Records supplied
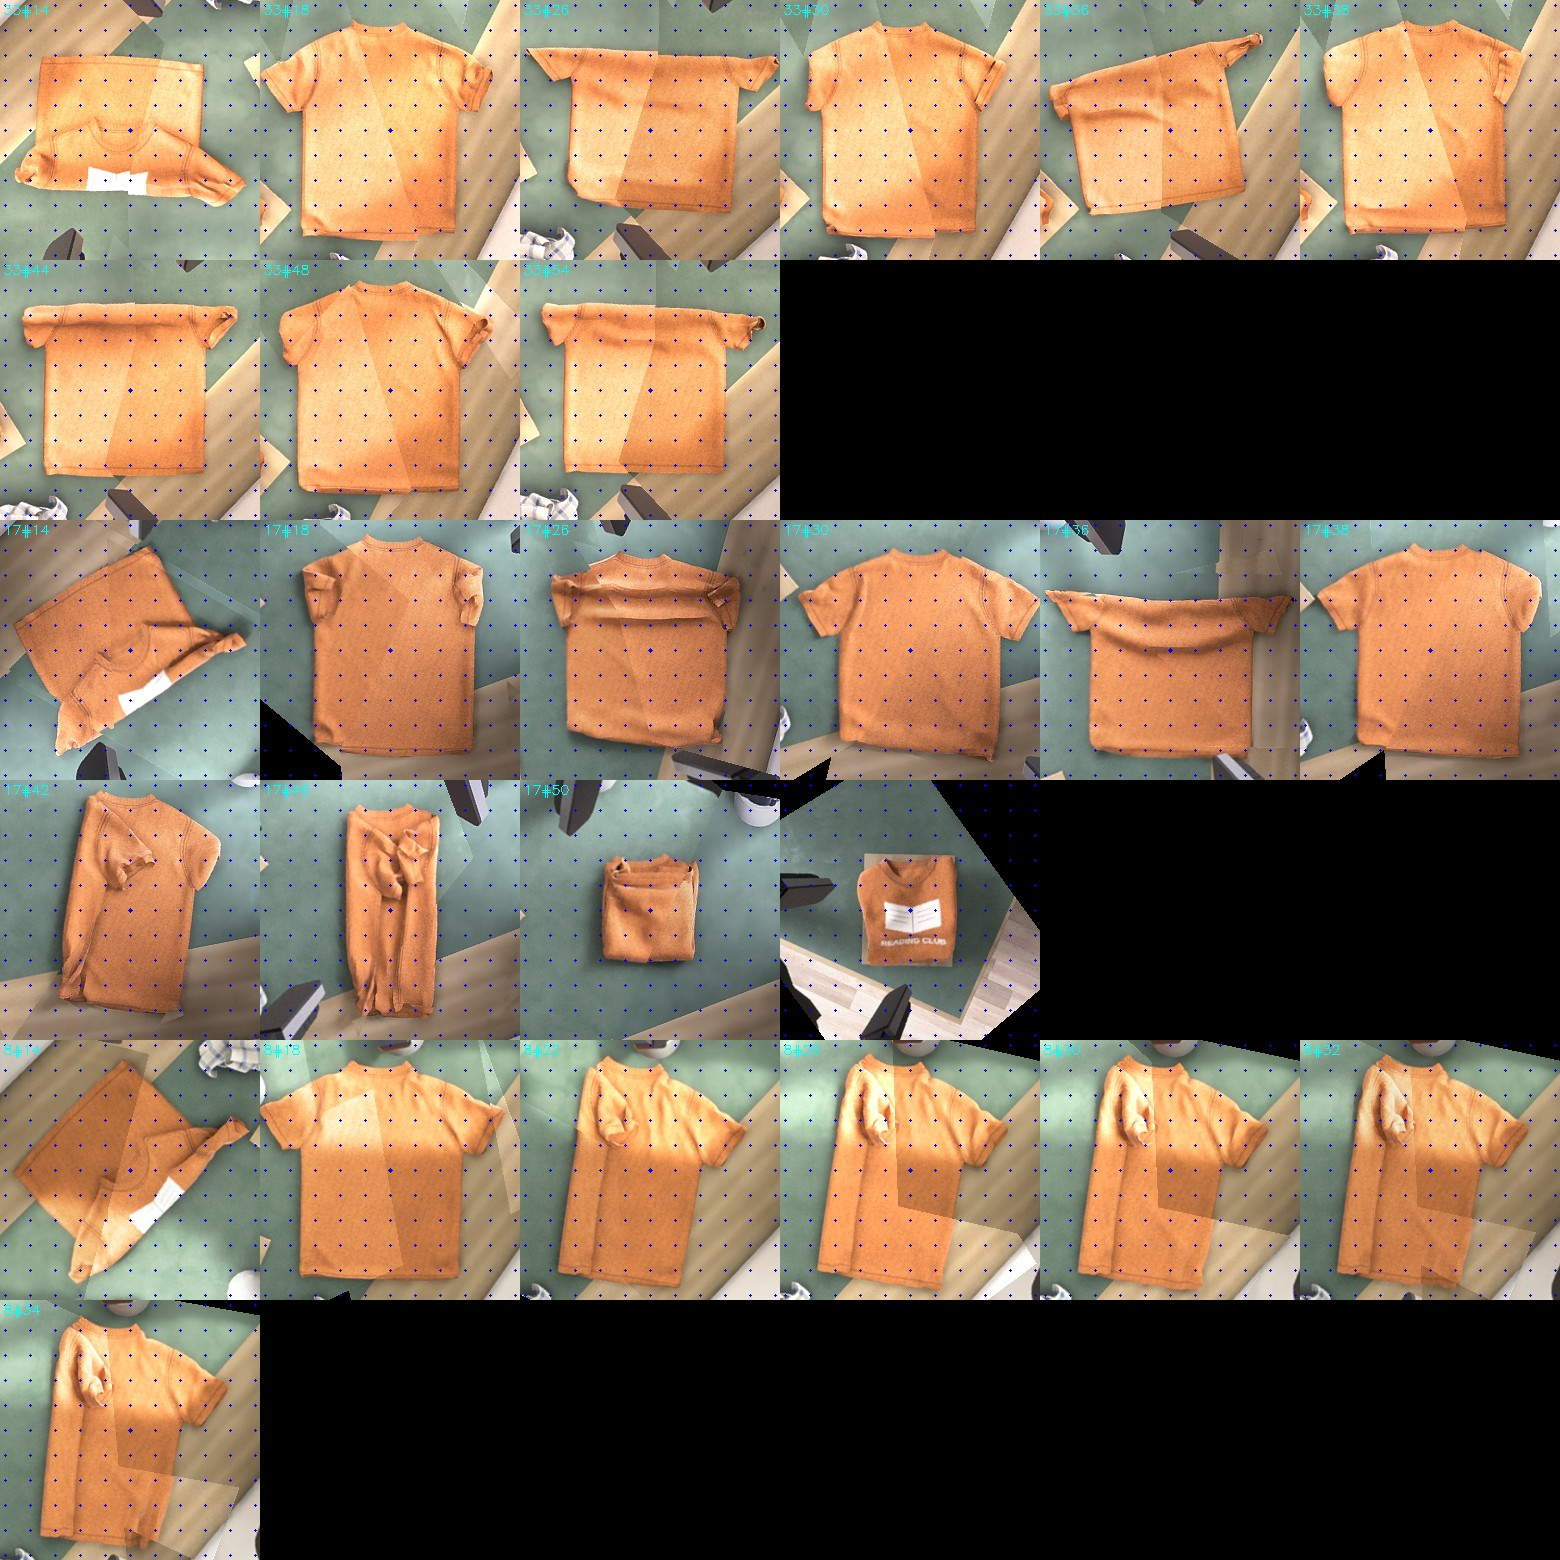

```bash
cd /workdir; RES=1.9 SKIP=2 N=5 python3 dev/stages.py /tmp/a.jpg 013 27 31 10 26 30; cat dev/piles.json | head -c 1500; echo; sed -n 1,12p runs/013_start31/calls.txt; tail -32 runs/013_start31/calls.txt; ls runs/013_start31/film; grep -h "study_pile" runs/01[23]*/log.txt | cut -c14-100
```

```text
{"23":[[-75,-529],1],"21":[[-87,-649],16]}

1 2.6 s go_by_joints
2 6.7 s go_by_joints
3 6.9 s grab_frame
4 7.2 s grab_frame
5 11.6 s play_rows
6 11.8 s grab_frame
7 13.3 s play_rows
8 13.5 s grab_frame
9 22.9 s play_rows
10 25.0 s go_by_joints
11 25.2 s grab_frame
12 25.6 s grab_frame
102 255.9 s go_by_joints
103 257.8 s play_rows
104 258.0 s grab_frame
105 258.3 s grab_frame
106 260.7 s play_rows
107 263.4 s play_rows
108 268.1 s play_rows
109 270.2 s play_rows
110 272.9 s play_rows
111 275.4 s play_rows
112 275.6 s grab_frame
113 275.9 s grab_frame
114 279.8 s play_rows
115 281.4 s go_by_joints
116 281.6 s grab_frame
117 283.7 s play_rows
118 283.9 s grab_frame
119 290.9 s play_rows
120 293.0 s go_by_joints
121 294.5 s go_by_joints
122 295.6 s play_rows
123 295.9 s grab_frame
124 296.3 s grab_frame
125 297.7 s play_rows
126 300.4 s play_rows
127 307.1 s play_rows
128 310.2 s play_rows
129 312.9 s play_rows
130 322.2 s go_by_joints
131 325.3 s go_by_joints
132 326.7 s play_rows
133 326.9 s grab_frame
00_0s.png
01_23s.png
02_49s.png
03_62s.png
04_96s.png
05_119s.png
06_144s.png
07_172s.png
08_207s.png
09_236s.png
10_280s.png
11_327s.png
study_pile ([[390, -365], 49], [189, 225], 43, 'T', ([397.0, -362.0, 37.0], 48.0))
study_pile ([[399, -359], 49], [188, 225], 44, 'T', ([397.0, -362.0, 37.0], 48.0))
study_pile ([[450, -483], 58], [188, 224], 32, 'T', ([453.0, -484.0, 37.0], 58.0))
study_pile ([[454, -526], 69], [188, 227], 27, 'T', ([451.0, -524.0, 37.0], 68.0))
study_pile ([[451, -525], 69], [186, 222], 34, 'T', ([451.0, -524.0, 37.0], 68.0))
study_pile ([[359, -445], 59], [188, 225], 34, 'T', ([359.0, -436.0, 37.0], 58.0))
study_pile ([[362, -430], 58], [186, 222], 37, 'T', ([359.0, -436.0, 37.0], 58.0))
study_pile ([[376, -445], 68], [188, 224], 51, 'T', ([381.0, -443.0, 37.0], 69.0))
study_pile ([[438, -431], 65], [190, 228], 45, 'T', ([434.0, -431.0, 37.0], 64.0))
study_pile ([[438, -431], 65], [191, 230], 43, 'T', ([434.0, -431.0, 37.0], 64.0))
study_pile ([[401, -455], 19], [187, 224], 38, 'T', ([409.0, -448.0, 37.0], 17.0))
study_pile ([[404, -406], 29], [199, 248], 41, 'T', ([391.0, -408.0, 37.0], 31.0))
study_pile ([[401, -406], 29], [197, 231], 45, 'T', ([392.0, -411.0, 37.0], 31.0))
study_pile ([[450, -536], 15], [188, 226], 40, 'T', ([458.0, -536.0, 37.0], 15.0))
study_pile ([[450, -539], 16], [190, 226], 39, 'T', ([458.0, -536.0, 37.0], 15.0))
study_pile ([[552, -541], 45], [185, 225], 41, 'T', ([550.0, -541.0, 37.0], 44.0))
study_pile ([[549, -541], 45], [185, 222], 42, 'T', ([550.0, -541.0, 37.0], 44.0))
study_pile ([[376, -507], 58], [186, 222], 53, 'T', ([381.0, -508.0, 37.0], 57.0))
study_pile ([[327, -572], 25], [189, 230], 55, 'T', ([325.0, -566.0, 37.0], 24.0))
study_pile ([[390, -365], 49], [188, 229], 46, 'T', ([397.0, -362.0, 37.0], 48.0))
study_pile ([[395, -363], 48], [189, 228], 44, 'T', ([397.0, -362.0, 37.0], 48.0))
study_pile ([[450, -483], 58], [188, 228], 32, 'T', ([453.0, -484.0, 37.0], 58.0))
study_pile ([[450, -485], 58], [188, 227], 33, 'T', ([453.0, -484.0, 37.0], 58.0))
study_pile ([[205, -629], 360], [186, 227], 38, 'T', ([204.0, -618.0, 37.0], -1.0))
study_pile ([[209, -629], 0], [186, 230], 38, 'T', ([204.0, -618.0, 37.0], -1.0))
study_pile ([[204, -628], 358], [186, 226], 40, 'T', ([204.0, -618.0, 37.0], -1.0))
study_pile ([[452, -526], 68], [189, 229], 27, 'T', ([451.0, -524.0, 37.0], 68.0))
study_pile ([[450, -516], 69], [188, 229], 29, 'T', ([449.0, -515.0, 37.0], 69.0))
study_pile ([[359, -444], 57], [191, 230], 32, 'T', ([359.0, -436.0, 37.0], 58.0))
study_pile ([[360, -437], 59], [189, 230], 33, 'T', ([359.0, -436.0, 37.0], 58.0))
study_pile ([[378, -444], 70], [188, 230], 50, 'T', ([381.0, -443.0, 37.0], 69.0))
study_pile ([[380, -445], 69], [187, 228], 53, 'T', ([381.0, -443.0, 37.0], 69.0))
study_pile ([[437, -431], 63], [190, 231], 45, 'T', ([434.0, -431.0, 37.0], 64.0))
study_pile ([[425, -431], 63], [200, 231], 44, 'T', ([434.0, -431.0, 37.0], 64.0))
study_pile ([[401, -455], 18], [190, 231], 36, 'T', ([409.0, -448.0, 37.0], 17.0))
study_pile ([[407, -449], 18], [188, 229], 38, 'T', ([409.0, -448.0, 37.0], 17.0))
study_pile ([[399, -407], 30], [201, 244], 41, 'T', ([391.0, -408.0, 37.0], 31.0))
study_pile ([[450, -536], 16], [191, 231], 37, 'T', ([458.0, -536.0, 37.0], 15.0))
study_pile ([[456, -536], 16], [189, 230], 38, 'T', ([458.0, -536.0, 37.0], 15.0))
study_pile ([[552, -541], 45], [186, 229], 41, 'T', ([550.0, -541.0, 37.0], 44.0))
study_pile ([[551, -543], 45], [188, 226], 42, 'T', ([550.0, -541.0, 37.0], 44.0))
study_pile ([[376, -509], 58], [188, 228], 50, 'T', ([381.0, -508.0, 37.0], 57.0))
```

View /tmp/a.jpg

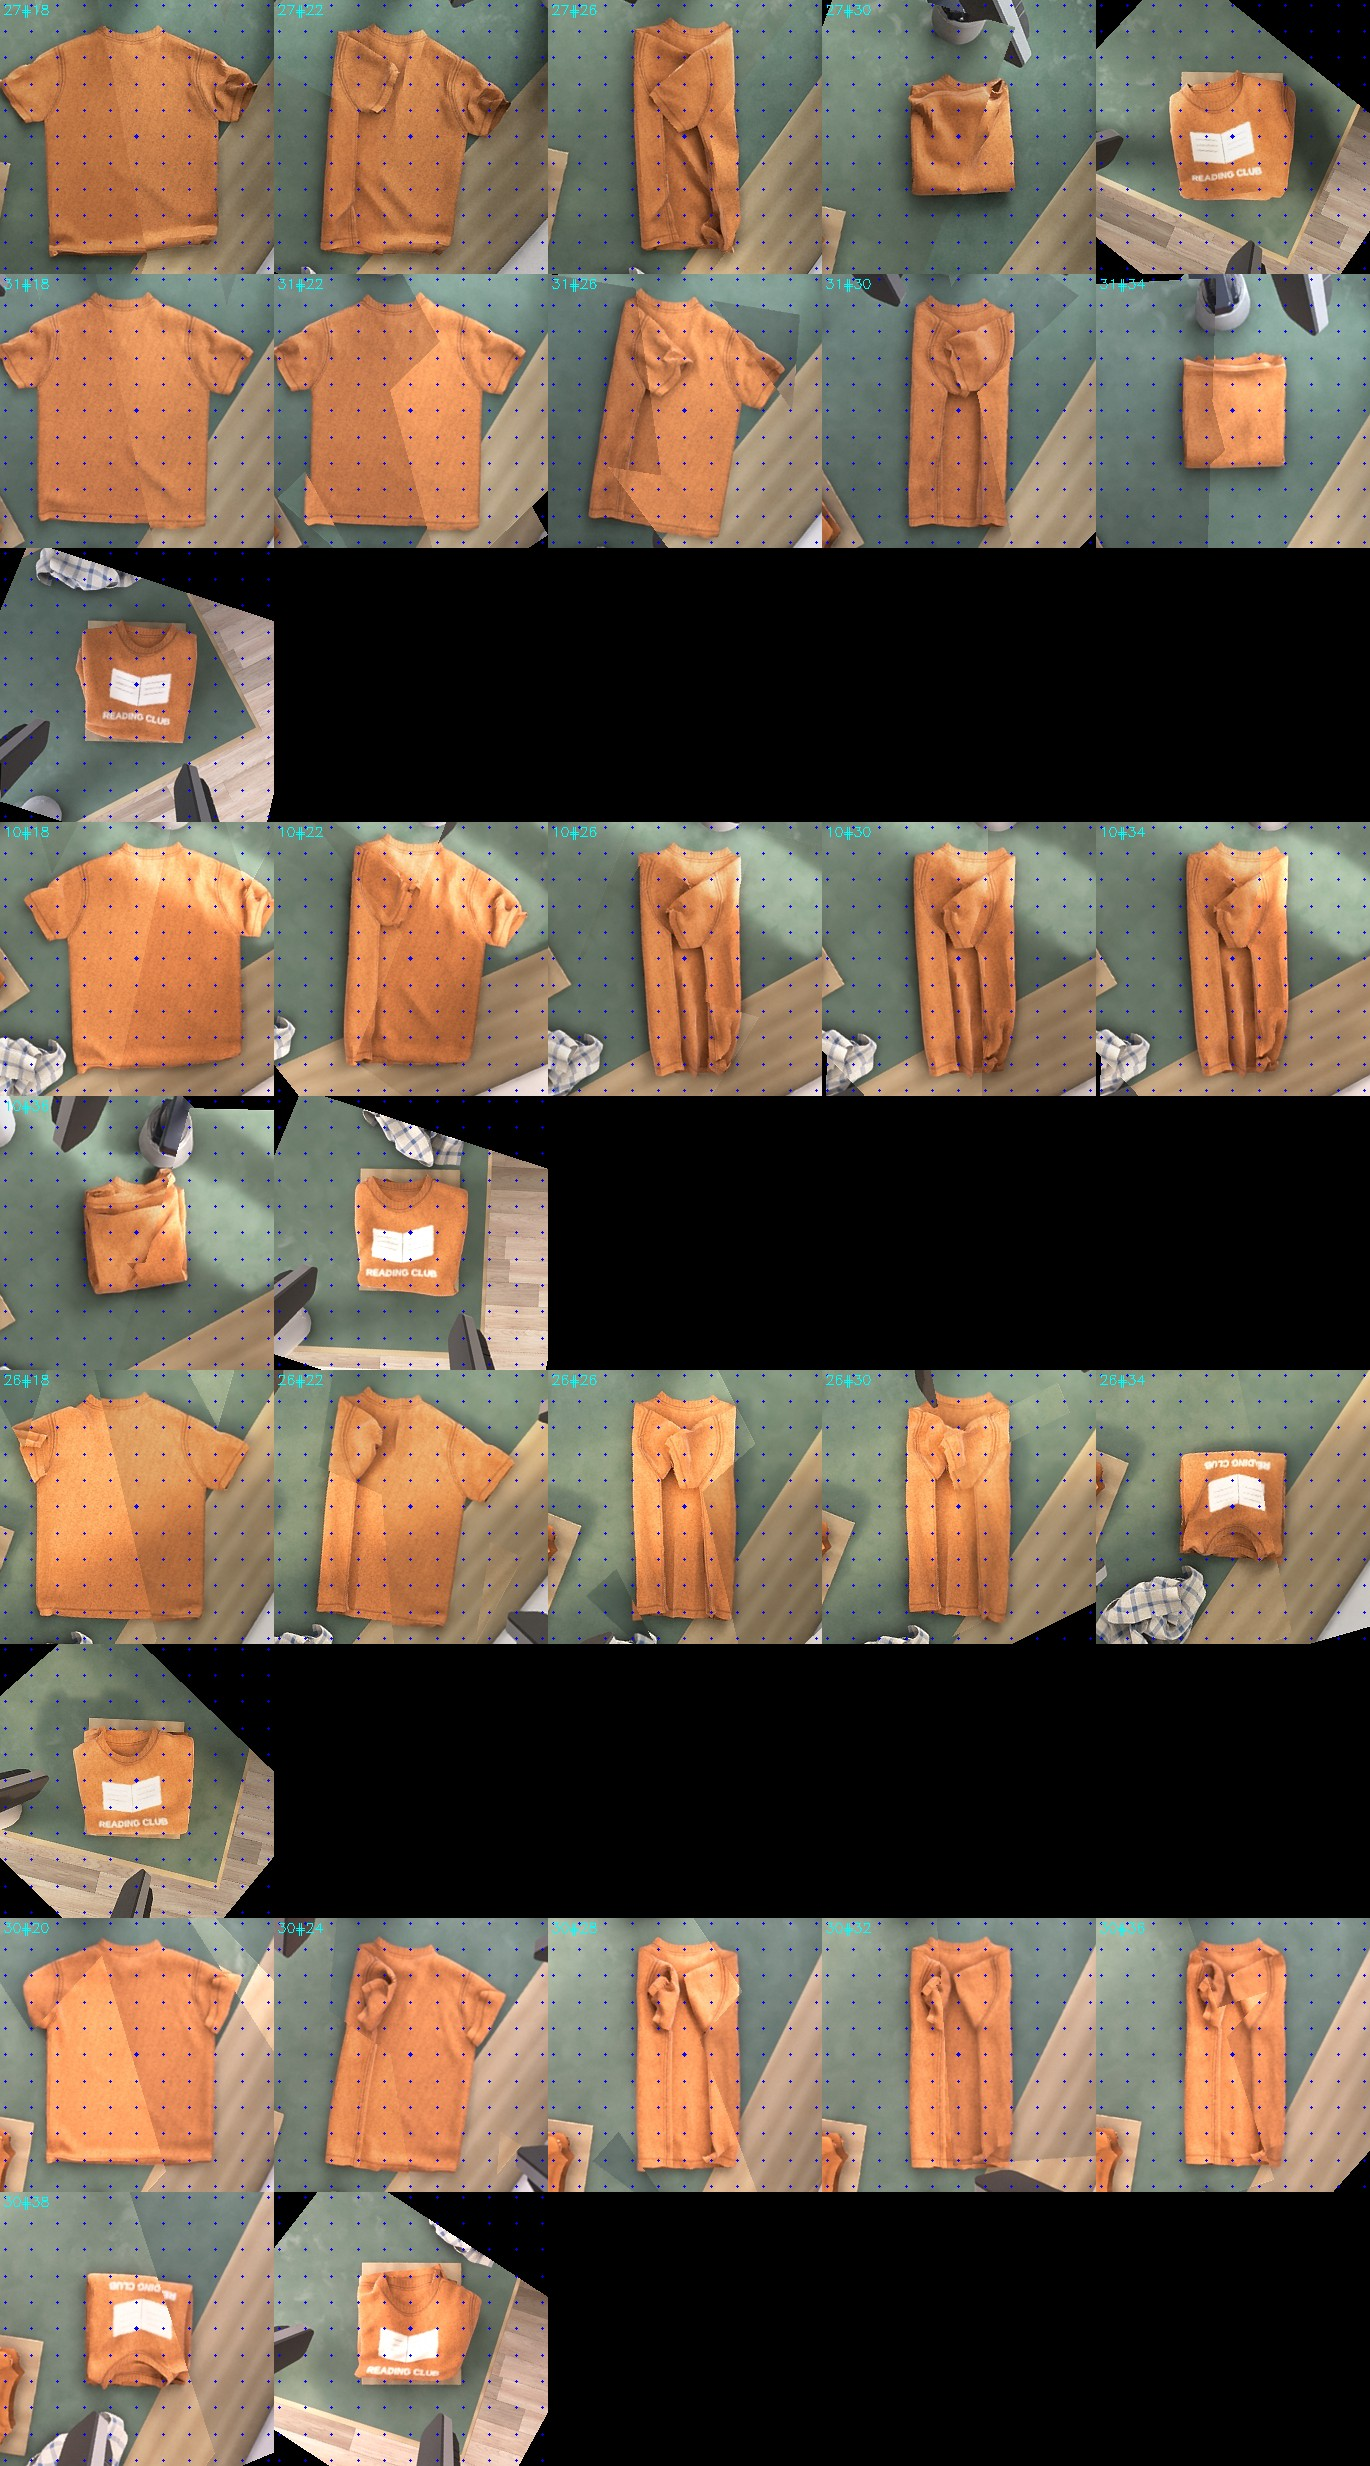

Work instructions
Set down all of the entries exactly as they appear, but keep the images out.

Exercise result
```bash
cd /workdir; RES=1.9 SKIP=2 N=5 python3 dev/stages.py /tmp/a.jpg 013 27 31 10 26 30; cat dev/piles.json | head -c 1500; echo; sed -n 1,12p runs/013_start31/calls.txt; tail -32 runs/013_start31/calls.txt; ls runs/013_start31/film; grep -h "study_pile" runs/01[23]*/log.txt | cut -c14-100
```

```text
{"23":[[-75,-529],1],"21":[[-87,-649],16]}

1 2.6 s go_by_joints
2 6.7 s go_by_joints
3 6.9 s grab_frame
4 7.2 s grab_frame
5 11.6 s play_rows
6 11.8 s grab_frame
7 13.3 s play_rows
8 13.5 s grab_frame
9 22.9 s play_rows
10 25.0 s go_by_joints
11 25.2 s grab_frame
12 25.6 s grab_frame
102 255.9 s go_by_joints
103 257.8 s play_rows
104 258.0 s grab_frame
105 258.3 s grab_frame
106 260.7 s play_rows
107 263.4 s play_rows
108 268.1 s play_rows
109 270.2 s play_rows
110 272.9 s play_rows
111 275.4 s play_rows
112 275.6 s grab_frame
113 275.9 s grab_frame
114 279.8 s play_rows
115 281.4 s go_by_joints
116 281.6 s grab_frame
117 283.7 s play_rows
118 283.9 s grab_frame
119 290.9 s play_rows
120 293.0 s go_by_joints
121 294.5 s go_by_joints
122 295.6 s play_rows
123 295.9 s grab_frame
124 296.3 s grab_frame
125 297.7 s play_rows
126 300.4 s play_rows
127 307.1 s play_rows
128 310.2 s play_rows
129 312.9 s play_rows
130 322.2 s go_by_joints
131 325.3 s go_by_joints
132 326.7 s play_rows
133 326.9 s grab_frame
00_0s.png
01_23s.png
02_49s.png
03_62s.png
04_96s.png
05_119s.png
06_144s.png
07_172s.png
08_207s.png
09_236s.png
10_280s.png
11_327s.png
study_pile ([[390, -365], 49], [189, 225], 43, 'T', ([397.0, -362.0, 37.0], 48.0))
study_pile ([[399, -359], 49], [188, 225], 44, 'T', ([397.0, -362.0, 37.0], 48.0))
study_pile ([[450, -483], 58], [188, 224], 32, 'T', ([453.0, -484.0, 37.0], 58.0))
study_pile ([[454, -526], 69], [188, 227], 27, 'T', ([451.0, -524.0, 37.0], 68.0))
study_pile ([[451, -525], 69], [186, 222], 34, 'T', ([451.0, -524.0, 37.0], 68.0))
study_pile ([[359, -445], 59], [188, 225], 34, 'T', ([359.0, -436.0, 37.0], 58.0))
study_pile ([[362, -430], 58], [186, 222], 37, 'T', ([359.0, -436.0, 37.0], 58.0))
study_pile ([[376, -445], 68], [188, 224], 51, 'T', ([381.0, -443.0, 37.0], 69.0))
study_pile ([[438, -431], 65], [190, 228], 45, 'T', ([434.0, -431.0, 37.0], 64.0))
study_pile ([[438, -431], 65], [191, 230], 43, 'T', ([434.0, -431.0, 37.0], 64.0))
study_pile ([[401, -455], 19], [187, 224], 38, 'T', ([409.0, -448.0, 37.0], 17.0))
study_pile ([[404, -406], 29], [199, 248], 41, 'T', ([391.0, -408.0, 37.0], 31.0))
study_pile ([[401, -406], 29], [197, 231], 45, 'T', ([392.0, -411.0, 37.0], 31.0))
study_pile ([[450, -536], 15], [188, 226], 40, 'T', ([458.0, -536.0, 37.0], 15.0))
study_pile ([[450, -539], 16], [190, 226], 39, 'T', ([458.0, -536.0, 37.0], 15.0))
study_pile ([[552, -541], 45], [185, 225], 41, 'T', ([550.0, -541.0, 37.0], 44.0))
study_pile ([[549, -541], 45], [185, 222], 42, 'T', ([550.0, -541.0, 37.0], 44.0))
study_pile ([[376, -507], 58], [186, 222], 53, 'T', ([381.0, -508.0, 37.0], 57.0))
study_pile ([[327, -572], 25], [189, 230], 55, 'T', ([325.0, -566.0, 37.0], 24.0))
study_pile ([[390, -365], 49], [188, 229], 46, 'T', ([397.0, -362.0, 37.0], 48.0))
study_pile ([[395, -363], 48], [189, 228], 44, 'T', ([397.0, -362.0, 37.0], 48.0))
study_pile ([[450, -483], 58], [188, 228], 32, 'T', ([453.0, -484.0, 37.0], 58.0))
study_pile ([[450, -485], 58], [188, 227], 33, 'T', ([453.0, -484.0, 37.0], 58.0))
study_pile ([[205, -629], 360], [186, 227], 38, 'T', ([204.0, -618.0, 37.0], -1.0))
study_pile ([[209, -629], 0], [186, 230], 38, 'T', ([204.0, -618.0, 37.0], -1.0))
study_pile ([[204, -628], 358], [186, 226], 40, 'T', ([204.0, -618.0, 37.0], -1.0))
study_pile ([[452, -526], 68], [189, 229], 27, 'T', ([451.0, -524.0, 37.0], 68.0))
study_pile ([[450, -516], 69], [188, 229], 29, 'T', ([449.0, -515.0, 37.0], 69.0))
study_pile ([[359, -444], 57], [191, 230], 32, 'T', ([359.0, -436.0, 37.0], 58.0))
study_pile ([[360, -437], 59], [189, 230], 33, 'T', ([359.0, -436.0, 37.0], 58.0))
study_pile ([[378, -444], 70], [188, 230], 50, 'T', ([381.0, -443.0, 37.0], 69.0))
study_pile ([[380, -445], 69], [187, 228], 53, 'T', ([381.0, -443.0, 37.0], 69.0))
study_pile ([[437, -431], 63], [190, 231], 45, 'T', ([434.0, -431.0, 37.0], 64.0))
study_pile ([[425, -431], 63], [200, 231], 44, 'T', ([434.0, -431.0, 37.0], 64.0))
study_pile ([[401, -455], 18], [190, 231], 36, 'T', ([409.0, -448.0, 37.0], 17.0))
study_pile ([[407, -449], 18], [188, 229], 38, 'T', ([409.0, -448.0, 37.0], 17.0))
study_pile ([[399, -407], 30], [201, 244], 41, 'T', ([391.0, -408.0, 37.0], 31.0))
study_pile ([[450, -536], 16], [191, 231], 37, 'T', ([458.0, -536.0, 37.0], 15.0))
study_pile ([[456, -536], 16], [189, 230], 38, 'T', ([458.0, -536.0, 37.0], 15.0))
study_pile ([[552, -541], 45], [186, 229], 41, 'T', ([550.0, -541.0, 37.0], 44.0))
study_pile ([[551, -543], 45], [188, 226], 42, 'T', ([550.0, -541.0, 37.0], 44.0))
study_pile ([[376, -509], 58], [188, 228], 50, 'T', ([381.0, -508.0, 37.0], 57.0))
```

View /tmp/a.jpg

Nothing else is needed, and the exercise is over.